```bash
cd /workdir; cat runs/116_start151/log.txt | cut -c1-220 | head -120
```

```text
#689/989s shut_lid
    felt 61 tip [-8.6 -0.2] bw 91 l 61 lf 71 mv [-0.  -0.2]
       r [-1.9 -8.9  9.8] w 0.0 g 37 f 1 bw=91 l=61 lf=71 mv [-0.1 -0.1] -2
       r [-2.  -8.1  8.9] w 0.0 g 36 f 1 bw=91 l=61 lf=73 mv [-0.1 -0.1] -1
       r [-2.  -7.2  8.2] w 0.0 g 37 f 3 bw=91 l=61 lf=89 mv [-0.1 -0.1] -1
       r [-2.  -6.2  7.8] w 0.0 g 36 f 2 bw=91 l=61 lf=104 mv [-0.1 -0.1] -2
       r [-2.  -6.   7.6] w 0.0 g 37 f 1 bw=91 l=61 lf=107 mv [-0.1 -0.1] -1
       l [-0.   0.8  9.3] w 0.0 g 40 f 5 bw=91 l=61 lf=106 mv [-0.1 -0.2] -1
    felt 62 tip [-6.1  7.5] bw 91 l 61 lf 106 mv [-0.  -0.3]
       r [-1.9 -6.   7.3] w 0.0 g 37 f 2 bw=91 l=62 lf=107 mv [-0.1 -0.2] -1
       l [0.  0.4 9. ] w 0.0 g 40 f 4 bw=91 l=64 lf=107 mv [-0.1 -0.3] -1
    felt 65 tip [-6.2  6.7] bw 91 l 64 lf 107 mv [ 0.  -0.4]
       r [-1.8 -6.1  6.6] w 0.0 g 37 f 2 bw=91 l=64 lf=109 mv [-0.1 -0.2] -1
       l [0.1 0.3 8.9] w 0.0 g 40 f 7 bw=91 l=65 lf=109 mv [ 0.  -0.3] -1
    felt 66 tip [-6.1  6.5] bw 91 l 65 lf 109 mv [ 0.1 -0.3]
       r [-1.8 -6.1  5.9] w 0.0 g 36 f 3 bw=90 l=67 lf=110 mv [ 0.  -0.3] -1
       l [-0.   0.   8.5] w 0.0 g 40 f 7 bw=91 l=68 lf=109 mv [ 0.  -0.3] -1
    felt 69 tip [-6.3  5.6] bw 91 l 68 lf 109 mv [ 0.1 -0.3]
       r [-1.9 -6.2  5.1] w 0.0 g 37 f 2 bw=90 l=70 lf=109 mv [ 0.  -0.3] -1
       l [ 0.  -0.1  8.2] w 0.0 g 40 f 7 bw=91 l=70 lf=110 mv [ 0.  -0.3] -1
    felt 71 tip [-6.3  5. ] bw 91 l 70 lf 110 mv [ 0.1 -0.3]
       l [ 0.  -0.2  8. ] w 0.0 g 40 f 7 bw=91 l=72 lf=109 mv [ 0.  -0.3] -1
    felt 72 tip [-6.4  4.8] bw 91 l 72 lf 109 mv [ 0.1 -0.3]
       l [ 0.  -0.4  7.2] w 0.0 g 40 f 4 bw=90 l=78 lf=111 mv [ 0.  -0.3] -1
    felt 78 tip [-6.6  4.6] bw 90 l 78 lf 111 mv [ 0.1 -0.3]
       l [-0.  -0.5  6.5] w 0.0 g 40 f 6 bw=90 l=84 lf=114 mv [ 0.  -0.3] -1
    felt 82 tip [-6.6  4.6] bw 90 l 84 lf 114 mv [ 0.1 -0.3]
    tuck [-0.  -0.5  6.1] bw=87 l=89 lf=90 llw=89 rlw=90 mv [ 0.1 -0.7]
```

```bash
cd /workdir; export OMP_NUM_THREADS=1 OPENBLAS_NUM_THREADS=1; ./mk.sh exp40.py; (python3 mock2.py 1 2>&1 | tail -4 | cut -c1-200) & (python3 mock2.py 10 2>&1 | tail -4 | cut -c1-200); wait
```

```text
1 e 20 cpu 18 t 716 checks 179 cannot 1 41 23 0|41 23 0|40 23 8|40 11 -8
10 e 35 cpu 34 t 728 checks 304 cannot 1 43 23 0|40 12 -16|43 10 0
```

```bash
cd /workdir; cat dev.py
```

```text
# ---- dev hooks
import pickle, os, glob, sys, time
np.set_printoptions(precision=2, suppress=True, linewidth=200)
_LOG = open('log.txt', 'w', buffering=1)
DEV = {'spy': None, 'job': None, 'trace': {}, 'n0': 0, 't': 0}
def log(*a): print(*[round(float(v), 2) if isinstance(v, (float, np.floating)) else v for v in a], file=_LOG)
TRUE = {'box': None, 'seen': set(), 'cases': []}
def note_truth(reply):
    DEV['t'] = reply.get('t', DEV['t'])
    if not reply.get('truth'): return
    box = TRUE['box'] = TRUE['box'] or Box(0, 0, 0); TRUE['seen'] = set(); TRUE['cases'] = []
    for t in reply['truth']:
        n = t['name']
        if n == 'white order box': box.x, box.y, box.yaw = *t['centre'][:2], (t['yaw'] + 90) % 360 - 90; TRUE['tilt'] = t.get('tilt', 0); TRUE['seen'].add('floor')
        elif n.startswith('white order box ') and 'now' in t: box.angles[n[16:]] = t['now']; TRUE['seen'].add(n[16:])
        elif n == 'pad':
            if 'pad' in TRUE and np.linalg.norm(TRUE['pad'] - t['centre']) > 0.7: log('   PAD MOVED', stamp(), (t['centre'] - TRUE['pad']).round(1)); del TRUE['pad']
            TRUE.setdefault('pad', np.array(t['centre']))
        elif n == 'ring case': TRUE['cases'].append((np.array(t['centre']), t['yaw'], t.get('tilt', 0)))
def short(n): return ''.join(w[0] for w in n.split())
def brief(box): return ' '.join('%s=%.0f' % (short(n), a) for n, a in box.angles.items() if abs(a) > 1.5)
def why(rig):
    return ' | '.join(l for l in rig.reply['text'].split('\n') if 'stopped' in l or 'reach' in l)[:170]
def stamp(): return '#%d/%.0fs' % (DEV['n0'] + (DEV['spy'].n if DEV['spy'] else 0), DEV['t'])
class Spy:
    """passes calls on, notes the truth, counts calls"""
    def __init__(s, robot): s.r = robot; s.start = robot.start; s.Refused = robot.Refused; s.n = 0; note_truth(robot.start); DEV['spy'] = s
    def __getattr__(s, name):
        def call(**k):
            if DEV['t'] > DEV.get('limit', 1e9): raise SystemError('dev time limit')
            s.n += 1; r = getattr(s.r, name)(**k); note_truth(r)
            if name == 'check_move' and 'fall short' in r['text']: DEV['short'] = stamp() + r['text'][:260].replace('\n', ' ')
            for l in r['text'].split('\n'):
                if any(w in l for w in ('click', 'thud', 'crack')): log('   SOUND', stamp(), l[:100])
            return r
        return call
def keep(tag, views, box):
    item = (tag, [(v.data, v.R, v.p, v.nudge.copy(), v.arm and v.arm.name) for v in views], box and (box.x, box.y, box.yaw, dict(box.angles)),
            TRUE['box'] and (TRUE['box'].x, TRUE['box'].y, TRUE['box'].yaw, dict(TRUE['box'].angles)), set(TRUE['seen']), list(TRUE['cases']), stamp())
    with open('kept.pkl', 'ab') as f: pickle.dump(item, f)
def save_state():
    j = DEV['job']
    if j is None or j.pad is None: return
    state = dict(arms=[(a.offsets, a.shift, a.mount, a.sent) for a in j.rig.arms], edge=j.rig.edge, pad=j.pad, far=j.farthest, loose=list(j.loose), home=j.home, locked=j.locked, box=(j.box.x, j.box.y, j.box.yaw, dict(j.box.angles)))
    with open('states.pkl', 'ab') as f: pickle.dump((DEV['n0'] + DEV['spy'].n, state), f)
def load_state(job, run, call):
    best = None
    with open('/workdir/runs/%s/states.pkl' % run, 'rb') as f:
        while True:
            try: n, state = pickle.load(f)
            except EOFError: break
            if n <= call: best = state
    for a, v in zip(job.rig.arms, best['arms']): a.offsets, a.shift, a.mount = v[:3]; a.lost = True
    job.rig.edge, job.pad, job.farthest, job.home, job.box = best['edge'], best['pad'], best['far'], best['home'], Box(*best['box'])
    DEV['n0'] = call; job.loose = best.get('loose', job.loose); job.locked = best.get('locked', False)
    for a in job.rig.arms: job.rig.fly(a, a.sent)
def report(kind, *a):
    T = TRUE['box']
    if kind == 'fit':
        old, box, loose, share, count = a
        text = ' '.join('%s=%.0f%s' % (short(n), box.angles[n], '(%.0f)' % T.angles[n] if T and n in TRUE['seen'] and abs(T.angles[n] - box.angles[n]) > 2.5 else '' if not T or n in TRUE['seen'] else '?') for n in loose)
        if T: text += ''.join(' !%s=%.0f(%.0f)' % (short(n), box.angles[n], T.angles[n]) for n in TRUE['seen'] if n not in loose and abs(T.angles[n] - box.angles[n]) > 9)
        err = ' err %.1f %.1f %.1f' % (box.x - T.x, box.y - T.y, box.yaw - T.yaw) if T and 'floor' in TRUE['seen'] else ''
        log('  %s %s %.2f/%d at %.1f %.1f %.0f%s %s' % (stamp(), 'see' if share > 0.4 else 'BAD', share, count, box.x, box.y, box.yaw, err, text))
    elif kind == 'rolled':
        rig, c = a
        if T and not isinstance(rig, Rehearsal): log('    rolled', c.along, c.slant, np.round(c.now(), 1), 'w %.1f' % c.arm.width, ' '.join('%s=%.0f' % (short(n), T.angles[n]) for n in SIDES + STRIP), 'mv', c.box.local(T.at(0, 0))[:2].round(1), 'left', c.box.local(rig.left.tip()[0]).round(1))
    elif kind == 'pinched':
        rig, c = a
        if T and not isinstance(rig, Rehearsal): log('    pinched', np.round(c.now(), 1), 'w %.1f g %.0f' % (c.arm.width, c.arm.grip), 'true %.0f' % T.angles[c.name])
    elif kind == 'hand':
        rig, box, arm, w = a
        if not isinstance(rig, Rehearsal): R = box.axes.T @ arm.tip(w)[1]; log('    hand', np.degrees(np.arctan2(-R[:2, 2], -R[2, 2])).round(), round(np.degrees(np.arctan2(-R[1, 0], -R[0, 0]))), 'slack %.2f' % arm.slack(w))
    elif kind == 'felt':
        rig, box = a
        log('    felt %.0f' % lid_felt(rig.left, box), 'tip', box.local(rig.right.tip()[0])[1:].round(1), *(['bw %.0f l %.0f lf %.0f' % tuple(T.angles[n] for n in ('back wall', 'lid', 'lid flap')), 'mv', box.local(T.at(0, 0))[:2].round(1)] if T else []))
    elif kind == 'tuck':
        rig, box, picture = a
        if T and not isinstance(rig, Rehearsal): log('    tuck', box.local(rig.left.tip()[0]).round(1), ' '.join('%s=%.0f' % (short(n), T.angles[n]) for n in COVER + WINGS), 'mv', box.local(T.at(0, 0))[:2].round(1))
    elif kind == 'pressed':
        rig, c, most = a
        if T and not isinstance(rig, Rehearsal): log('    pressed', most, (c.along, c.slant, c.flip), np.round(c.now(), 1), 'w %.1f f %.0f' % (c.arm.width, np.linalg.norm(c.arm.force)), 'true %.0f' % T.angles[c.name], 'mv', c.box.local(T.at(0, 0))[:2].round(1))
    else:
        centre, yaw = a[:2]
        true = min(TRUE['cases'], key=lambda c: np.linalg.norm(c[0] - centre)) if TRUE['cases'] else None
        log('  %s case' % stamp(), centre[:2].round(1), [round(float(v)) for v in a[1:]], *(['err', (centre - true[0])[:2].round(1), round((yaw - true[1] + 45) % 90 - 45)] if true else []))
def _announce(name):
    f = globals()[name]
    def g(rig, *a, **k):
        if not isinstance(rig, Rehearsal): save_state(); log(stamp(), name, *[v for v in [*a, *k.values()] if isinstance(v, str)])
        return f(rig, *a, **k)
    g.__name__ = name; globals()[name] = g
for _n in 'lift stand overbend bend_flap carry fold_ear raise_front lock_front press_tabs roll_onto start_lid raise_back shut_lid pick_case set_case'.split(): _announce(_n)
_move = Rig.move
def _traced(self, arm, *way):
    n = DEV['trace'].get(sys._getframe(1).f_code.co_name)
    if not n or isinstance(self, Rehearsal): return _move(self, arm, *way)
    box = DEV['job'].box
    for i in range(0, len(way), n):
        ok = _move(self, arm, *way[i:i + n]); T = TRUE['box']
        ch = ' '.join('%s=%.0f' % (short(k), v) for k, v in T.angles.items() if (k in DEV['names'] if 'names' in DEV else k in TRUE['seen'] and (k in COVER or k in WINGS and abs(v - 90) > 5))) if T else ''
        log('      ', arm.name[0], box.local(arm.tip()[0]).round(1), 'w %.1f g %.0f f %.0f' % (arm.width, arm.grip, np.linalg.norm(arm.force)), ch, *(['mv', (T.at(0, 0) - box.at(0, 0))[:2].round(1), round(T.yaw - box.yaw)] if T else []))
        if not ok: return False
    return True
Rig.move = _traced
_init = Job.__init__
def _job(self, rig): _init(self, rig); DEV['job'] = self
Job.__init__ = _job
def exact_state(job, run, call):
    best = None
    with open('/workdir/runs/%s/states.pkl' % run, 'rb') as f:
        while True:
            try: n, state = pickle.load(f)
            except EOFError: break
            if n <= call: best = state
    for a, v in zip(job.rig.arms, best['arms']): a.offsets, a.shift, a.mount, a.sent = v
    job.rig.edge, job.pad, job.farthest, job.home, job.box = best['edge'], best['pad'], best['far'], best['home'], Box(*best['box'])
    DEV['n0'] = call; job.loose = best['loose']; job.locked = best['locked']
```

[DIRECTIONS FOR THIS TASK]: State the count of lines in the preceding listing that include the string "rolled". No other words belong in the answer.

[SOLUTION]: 2